As she puts it, she thinks in pictures, visually rather than verbally, and that many like her have a similar preference for art over language. While Grandin is not an artist herself, and there is more of an emphasis on science and technology (geeks, as she puts it), she also notes how visual thinkers like herself can communicate with pictures, and have a facility for the visual arts, and how some can even draw in perspective with no prior training (a technique that otherwise was only developed in the west, and has been associated with alphabetic literacy).
She mentions Vincent Van Gogh, who has been identified as probably autistic, and how his Starry Night has been shown to accurately reflect weather patterns, and that reminded me of how my friend and colleague Ed Wachtel did his own bit of pattern recognition and produced a visual mash-up of the painting and the Weather Channel, which I reported on in a blog post a could of years ago (see Wachtel's Van Gogh Weather Map).
Grandin discusses how the autistic mind tends to prefer a lower level of abstracting, visual rather than verbal. Indeed, I am confident that she would identify general semantics founder Alfred Korzybski as having autistic genes, as she puts it in the video (and this is meant in a positive way, in case there's any doubt, and I should also add that I have no doubt that I have them myself).

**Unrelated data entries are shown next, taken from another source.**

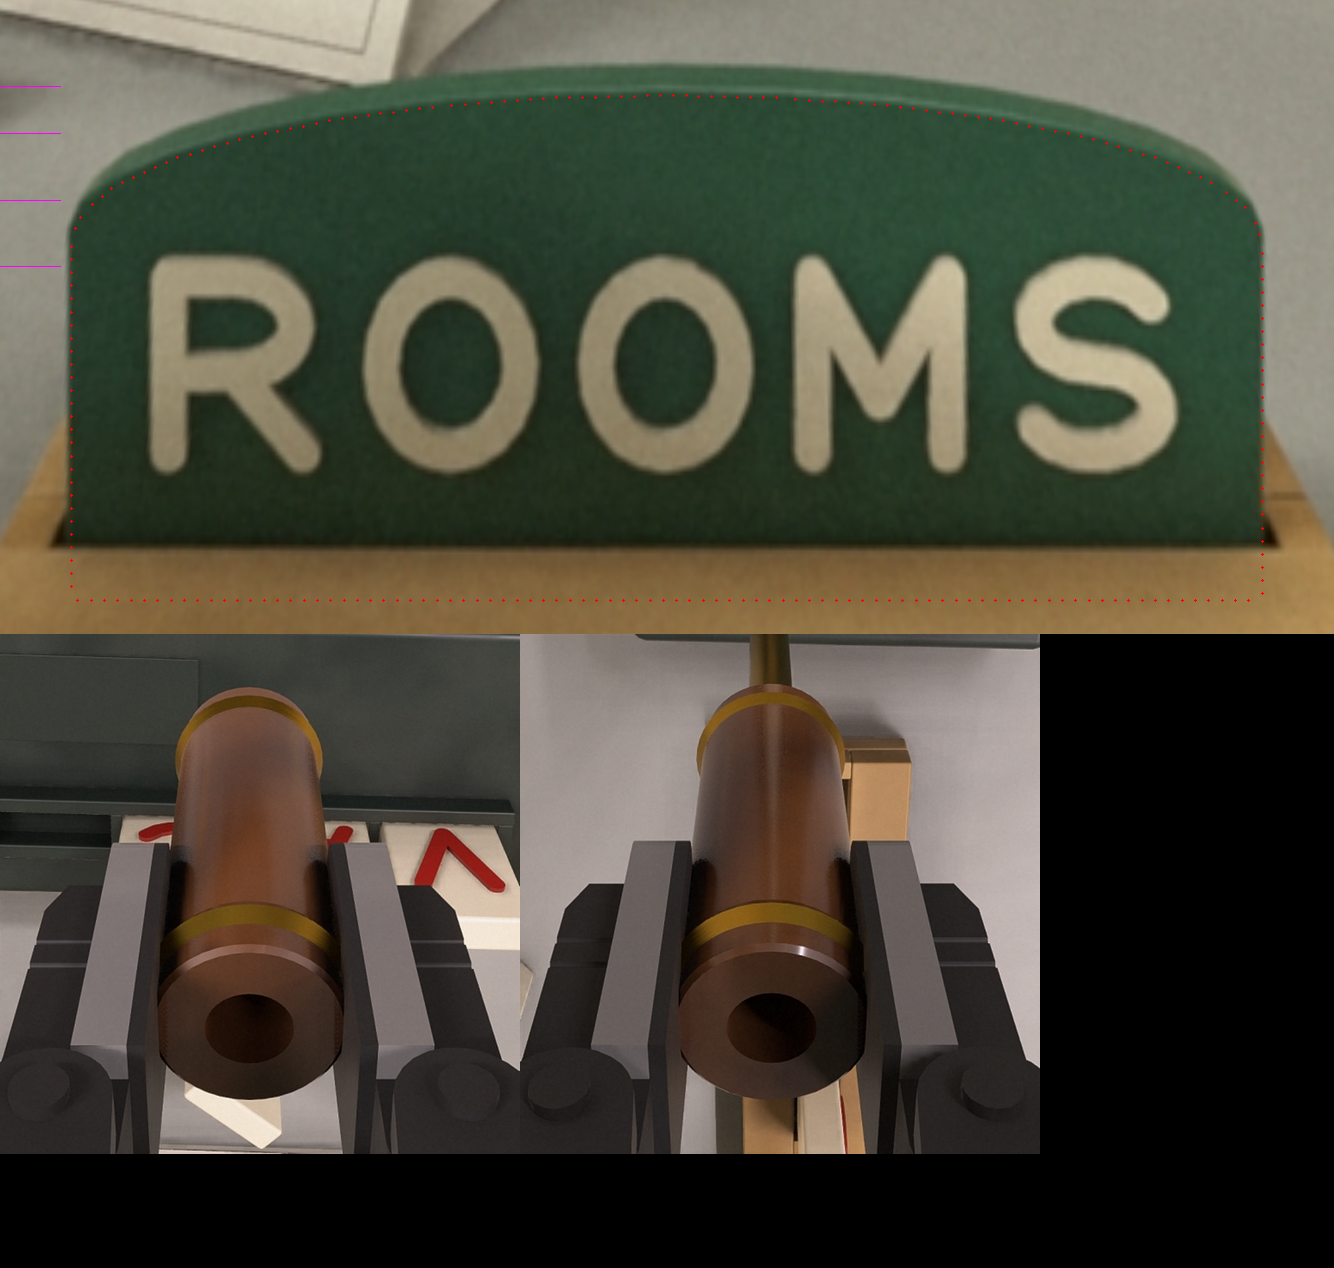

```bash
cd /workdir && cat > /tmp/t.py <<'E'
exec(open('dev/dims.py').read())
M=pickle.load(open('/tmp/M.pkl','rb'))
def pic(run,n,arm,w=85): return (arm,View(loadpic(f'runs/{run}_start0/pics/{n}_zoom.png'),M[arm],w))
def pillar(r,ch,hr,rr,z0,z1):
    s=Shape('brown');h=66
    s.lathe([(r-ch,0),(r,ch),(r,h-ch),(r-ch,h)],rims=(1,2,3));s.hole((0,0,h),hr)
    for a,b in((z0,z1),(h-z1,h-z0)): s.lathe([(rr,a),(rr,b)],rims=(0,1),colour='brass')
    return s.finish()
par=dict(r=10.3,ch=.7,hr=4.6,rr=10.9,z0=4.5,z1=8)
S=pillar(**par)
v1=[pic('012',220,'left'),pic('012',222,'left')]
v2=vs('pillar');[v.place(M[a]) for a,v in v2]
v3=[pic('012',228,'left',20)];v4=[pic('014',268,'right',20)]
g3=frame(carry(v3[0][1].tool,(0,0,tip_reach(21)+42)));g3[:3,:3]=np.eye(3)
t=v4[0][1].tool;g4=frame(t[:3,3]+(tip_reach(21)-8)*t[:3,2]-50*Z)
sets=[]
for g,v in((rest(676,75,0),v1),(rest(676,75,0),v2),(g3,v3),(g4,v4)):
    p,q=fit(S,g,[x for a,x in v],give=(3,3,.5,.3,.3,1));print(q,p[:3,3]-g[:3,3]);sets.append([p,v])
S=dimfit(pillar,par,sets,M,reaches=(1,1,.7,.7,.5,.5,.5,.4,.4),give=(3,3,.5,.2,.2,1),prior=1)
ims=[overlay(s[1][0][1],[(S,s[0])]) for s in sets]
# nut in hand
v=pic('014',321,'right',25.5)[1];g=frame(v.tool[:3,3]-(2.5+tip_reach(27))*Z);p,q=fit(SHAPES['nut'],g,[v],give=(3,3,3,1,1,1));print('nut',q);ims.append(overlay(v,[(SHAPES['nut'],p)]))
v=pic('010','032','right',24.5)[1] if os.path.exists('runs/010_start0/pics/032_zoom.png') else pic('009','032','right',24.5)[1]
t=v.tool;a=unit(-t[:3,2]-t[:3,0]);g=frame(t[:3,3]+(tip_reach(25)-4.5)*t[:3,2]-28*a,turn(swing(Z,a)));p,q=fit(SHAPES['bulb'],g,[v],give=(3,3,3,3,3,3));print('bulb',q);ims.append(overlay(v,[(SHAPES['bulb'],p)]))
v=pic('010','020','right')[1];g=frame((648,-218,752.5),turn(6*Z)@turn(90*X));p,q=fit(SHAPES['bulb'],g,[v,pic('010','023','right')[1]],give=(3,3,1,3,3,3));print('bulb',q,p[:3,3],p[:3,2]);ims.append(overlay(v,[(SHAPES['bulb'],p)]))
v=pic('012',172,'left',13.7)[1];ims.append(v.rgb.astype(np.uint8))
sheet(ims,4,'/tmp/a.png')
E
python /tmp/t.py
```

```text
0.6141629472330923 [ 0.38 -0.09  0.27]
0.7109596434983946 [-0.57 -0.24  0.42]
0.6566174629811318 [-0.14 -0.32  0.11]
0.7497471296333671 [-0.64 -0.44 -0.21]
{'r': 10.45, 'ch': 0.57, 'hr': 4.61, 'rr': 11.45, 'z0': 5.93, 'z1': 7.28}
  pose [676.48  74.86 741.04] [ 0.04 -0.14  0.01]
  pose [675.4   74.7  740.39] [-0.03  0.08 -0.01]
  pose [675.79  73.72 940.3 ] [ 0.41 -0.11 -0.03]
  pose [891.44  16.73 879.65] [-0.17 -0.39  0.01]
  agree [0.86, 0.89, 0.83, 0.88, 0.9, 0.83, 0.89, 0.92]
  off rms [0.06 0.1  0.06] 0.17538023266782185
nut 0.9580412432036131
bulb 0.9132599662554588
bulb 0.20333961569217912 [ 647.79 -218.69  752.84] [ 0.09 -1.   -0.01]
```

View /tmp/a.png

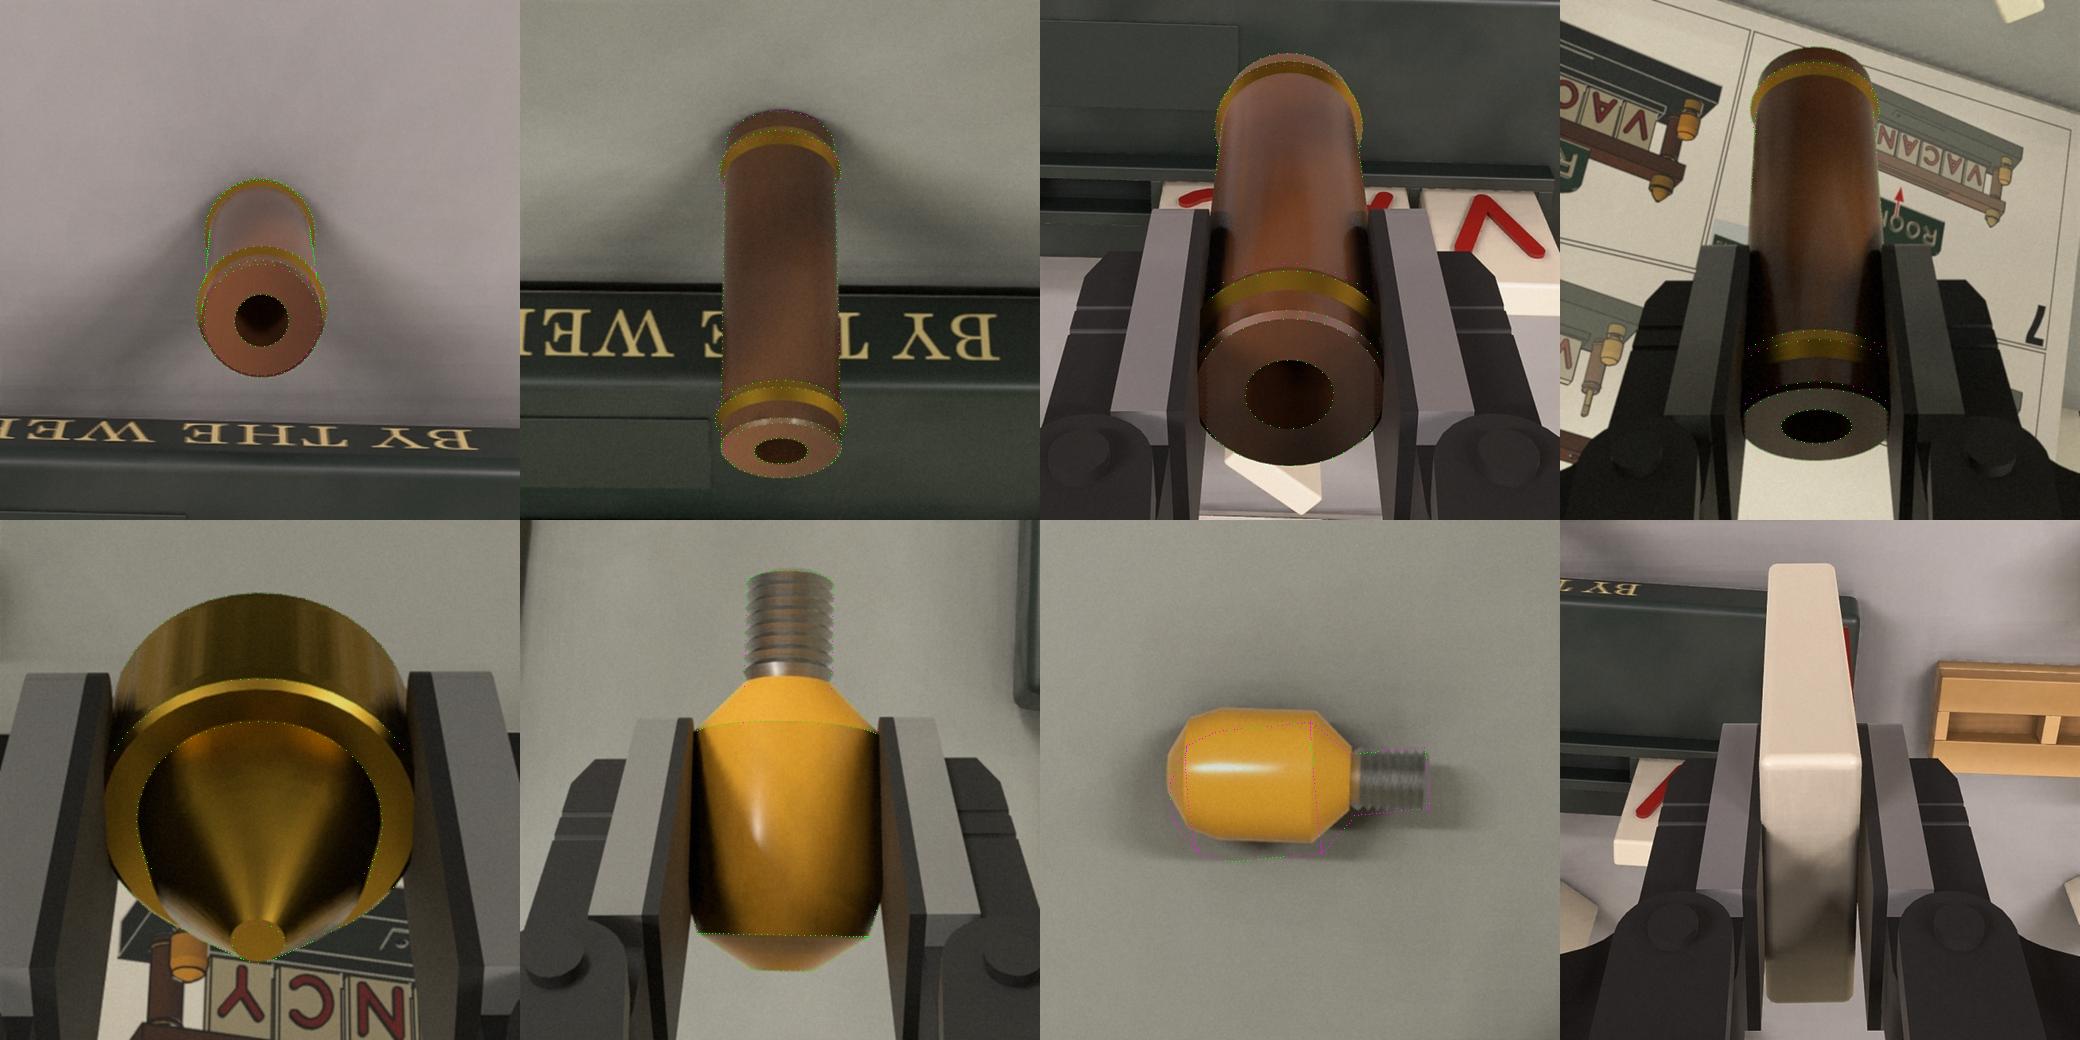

And I love Grandin's message that we need all kinds of thinkers. I couldn't agree more, it's diversity that is associated with success, whether it's biological within a species, or social and psychological within a society.
Anyway, let's hear from Temple now, okay?
So, if you want to learn more about her, you can check out Dr. Temple Grandin's Web Page, which focuses on her work with livestock, as well as Dr. Temple Grandin's Official Autism Website. She's called Dr. Grandin because she has a PhD, in animal science, and she's a professor at Colorado State University (if you know anything about academia, you know that there are a lot of autistic genes distributed among the faculty). She's also the subject of a recent HBO movie, called Temple Grandin, starring Claire Danes, and I think it's worth a view.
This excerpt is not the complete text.